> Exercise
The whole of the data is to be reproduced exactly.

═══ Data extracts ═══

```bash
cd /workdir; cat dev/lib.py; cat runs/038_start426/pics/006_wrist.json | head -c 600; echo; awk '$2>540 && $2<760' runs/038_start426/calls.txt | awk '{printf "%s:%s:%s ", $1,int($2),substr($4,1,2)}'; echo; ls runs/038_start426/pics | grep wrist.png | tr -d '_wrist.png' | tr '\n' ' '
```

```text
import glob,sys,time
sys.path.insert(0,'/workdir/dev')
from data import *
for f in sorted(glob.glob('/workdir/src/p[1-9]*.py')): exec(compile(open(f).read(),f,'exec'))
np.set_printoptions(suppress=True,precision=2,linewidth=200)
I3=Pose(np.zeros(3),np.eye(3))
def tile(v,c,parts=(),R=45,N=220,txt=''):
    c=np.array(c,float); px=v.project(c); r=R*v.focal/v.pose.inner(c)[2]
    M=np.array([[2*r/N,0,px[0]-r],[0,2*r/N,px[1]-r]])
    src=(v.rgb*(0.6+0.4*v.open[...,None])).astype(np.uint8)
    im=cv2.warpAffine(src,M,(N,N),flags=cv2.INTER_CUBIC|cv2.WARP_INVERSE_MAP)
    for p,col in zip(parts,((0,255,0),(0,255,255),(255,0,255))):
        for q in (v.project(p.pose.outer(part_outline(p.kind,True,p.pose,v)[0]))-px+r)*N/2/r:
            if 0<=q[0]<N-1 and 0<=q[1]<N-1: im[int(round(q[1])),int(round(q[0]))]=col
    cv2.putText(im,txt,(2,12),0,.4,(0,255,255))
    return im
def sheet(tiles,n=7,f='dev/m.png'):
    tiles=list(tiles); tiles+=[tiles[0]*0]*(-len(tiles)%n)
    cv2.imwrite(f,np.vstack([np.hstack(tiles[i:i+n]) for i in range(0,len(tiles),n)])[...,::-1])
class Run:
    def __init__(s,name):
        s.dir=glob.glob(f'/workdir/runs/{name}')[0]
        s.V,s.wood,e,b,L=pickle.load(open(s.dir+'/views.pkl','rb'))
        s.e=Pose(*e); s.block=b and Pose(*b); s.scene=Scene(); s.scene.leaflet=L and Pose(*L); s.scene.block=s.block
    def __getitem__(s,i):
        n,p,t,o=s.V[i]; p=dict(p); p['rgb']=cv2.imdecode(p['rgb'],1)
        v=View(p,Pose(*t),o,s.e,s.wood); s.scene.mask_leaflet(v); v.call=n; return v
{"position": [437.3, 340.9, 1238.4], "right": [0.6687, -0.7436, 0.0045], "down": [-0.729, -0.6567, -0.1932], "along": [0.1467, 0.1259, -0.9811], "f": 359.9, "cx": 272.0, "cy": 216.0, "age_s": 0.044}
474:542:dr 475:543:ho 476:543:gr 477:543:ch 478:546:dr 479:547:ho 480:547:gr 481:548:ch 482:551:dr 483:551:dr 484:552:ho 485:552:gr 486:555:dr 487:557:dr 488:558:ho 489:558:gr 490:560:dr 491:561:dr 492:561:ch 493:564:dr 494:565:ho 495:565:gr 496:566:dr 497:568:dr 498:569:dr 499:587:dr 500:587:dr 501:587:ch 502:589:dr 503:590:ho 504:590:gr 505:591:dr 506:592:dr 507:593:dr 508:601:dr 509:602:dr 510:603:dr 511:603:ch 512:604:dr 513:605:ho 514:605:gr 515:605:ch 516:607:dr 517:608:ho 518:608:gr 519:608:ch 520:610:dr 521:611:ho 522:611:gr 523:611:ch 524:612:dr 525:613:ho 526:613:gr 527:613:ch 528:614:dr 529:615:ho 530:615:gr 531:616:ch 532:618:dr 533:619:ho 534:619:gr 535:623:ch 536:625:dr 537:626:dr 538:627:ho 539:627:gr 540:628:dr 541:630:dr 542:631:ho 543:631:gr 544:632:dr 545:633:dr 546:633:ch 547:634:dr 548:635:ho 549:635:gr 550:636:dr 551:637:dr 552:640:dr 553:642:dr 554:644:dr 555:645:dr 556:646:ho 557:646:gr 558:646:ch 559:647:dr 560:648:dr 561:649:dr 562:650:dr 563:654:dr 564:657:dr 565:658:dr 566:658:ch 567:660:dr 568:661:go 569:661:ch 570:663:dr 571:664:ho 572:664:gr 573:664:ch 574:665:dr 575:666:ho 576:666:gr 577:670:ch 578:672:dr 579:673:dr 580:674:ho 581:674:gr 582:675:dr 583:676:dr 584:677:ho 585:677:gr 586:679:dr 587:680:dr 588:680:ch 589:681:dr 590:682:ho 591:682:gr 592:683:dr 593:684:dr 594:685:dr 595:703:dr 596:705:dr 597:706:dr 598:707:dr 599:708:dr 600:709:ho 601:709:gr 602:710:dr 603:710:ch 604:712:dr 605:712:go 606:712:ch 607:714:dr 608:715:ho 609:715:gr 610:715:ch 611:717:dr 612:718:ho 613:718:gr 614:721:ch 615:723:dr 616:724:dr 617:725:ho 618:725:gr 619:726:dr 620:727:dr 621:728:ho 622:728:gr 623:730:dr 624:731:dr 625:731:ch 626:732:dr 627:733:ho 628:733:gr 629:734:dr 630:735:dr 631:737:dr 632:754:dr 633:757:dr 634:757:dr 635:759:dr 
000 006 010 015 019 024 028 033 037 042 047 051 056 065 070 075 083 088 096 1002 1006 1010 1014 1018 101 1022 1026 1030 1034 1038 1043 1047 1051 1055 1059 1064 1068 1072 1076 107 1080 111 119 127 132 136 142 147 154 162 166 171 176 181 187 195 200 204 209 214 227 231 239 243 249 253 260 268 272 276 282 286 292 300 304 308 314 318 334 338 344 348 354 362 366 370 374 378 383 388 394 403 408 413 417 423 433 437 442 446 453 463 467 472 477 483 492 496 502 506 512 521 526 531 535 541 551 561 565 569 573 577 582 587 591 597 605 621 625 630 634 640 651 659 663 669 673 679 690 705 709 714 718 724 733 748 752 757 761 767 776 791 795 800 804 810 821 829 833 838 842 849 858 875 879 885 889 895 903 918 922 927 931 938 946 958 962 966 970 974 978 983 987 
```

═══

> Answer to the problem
```bash
cd /workdir; cat dev/lib.py; cat runs/038_start426/pics/006_wrist.json | head -c 600; echo; awk '$2>540 && $2<760' runs/038_start426/calls.txt | awk '{printf "%s:%s:%s ", $1,int($2),substr($4,1,2)}'; echo; ls runs/038_start426/pics | grep wrist.png | tr -d '_wrist.png' | tr '\n' ' '
```

```text
import glob,sys,time
sys.path.insert(0,'/workdir/dev')
from data import *
for f in sorted(glob.glob('/workdir/src/p[1-9]*.py')): exec(compile(open(f).read(),f,'exec'))
np.set_printoptions(suppress=True,precision=2,linewidth=200)
I3=Pose(np.zeros(3),np.eye(3))
def tile(v,c,parts=(),R=45,N=220,txt=''):
    c=np.array(c,float); px=v.project(c); r=R*v.focal/v.pose.inner(c)[2]
    M=np.array([[2*r/N,0,px[0]-r],[0,2*r/N,px[1]-r]])
    src=(v.rgb*(0.6+0.4*v.open[...,None])).astype(np.uint8)
    im=cv2.warpAffine(src,M,(N,N),flags=cv2.INTER_CUBIC|cv2.WARP_INVERSE_MAP)
    for p,col in zip(parts,((0,255,0),(0,255,255),(255,0,255))):
        for q in (v.project(p.pose.outer(part_outline(p.kind,True,p.pose,v)[0]))-px+r)*N/2/r:
            if 0<=q[0]<N-1 and 0<=q[1]<N-1: im[int(round(q[1])),int(round(q[0]))]=col
    cv2.putText(im,txt,(2,12),0,.4,(0,255,255))
    return im
def sheet(tiles,n=7,f='dev/m.png'):
    tiles=list(tiles); tiles+=[tiles[0]*0]*(-len(tiles)%n)
    cv2.imwrite(f,np.vstack([np.hstack(tiles[i:i+n]) for i in range(0,len(tiles),n)])[...,::-1])
class Run:
    def __init__(s,name):
        s.dir=glob.glob(f'/workdir/runs/{name}')[0]
        s.V,s.wood,e,b,L=pickle.load(open(s.dir+'/views.pkl','rb'))
        s.e=Pose(*e); s.block=b and Pose(*b); s.scene=Scene(); s.scene.leaflet=L and Pose(*L); s.scene.block=s.block
    def __getitem__(s,i):
        n,p,t,o=s.V[i]; p=dict(p); p['rgb']=cv2.imdecode(p['rgb'],1)
        v=View(p,Pose(*t),o,s.e,s.wood); s.scene.mask_leaflet(v); v.call=n; return v
{"position": [437.3, 340.9, 1238.4], "right": [0.6687, -0.7436, 0.0045], "down": [-0.729, -0.6567, -0.1932], "along": [0.1467, 0.1259, -0.9811], "f": 359.9, "cx": 272.0, "cy": 216.0, "age_s": 0.044}
474:542:dr 475:543:ho 476:543:gr 477:543:ch 478:546:dr 479:547:ho 480:547:gr 481:548:ch 482:551:dr 483:551:dr 484:552:ho 485:552:gr 486:555:dr 487:557:dr 488:558:ho 489:558:gr 490:560:dr 491:561:dr 492:561:ch 493:564:dr 494:565:ho 495:565:gr 496:566:dr 497:568:dr 498:569:dr 499:587:dr 500:587:dr 501:587:ch 502:589:dr 503:590:ho 504:590:gr 505:591:dr 506:592:dr 507:593:dr 508:601:dr 509:602:dr 510:603:dr 511:603:ch 512:604:dr 513:605:ho 514:605:gr 515:605:ch 516:607:dr 517:608:ho 518:608:gr 519:608:ch 520:610:dr 521:611:ho 522:611:gr 523:611:ch 524:612:dr 525:613:ho 526:613:gr 527:613:ch 528:614:dr 529:615:ho 530:615:gr 531:616:ch 532:618:dr 533:619:ho 534:619:gr 535:623:ch 536:625:dr 537:626:dr 538:627:ho 539:627:gr 540:628:dr 541:630:dr 542:631:ho 543:631:gr 544:632:dr 545:633:dr 546:633:ch 547:634:dr 548:635:ho 549:635:gr 550:636:dr 551:637:dr 552:640:dr 553:642:dr 554:644:dr 555:645:dr 556:646:ho 557:646:gr 558:646:ch 559:647:dr 560:648:dr 561:649:dr 562:650:dr 563:654:dr 564:657:dr 565:658:dr 566:658:ch 567:660:dr 568:661:go 569:661:ch 570:663:dr 571:664:ho 572:664:gr 573:664:ch 574:665:dr 575:666:ho 576:666:gr 577:670:ch 578:672:dr 579:673:dr 580:674:ho 581:674:gr 582:675:dr 583:676:dr 584:677:ho 585:677:gr 586:679:dr 587:680:dr 588:680:ch 589:681:dr 590:682:ho 591:682:gr 592:683:dr 593:684:dr 594:685:dr 595:703:dr 596:705:dr 597:706:dr 598:707:dr 599:708:dr 600:709:ho 601:709:gr 602:710:dr 603:710:ch 604:712:dr 605:712:go 606:712:ch 607:714:dr 608:715:ho 609:715:gr 610:715:ch 611:717:dr 612:718:ho 613:718:gr 614:721:ch 615:723:dr 616:724:dr 617:725:ho 618:725:gr 619:726:dr 620:727:dr 621:728:ho 622:728:gr 623:730:dr 624:731:dr 625:731:ch 626:732:dr 627:733:ho 628:733:gr 629:734:dr 630:735:dr 631:737:dr 632:754:dr 633:757:dr 634:757:dr 635:759:dr 
000 006 010 015 019 024 028 033 037 042 047 051 056 065 070 075 083 088 096 1002 1006 1010 1014 1018 101 1022 1026 1030 1034 1038 1043 1047 1051 1055 1059 1064 1068 1072 1076 107 1080 111 119 127 132 136 142 147 154 162 166 171 176 181 187 195 200 204 209 214 227 231 239 243 249 253 260 268 272 276 282 286 292 300 304 308 314 318 334 338 344 348 354 362 366 370 374 378 383 388 394 403 408 413 417 423 433 437 442 446 453 463 467 472 477 483 492 496 502 506 512 521 526 531 535 541 551 561 565 569 573 577 582 587 591 597 605 621 625 630 634 640 651 659 663 669 673 679 690 705 709 714 718 724 733 748 752 757 761 767 776 791 795 800 804 810 821 829 833 838 842 849 858 875 879 885 889 895 903 918 922 927 931 938 946 958 962 966 970 974 978 983 987 
```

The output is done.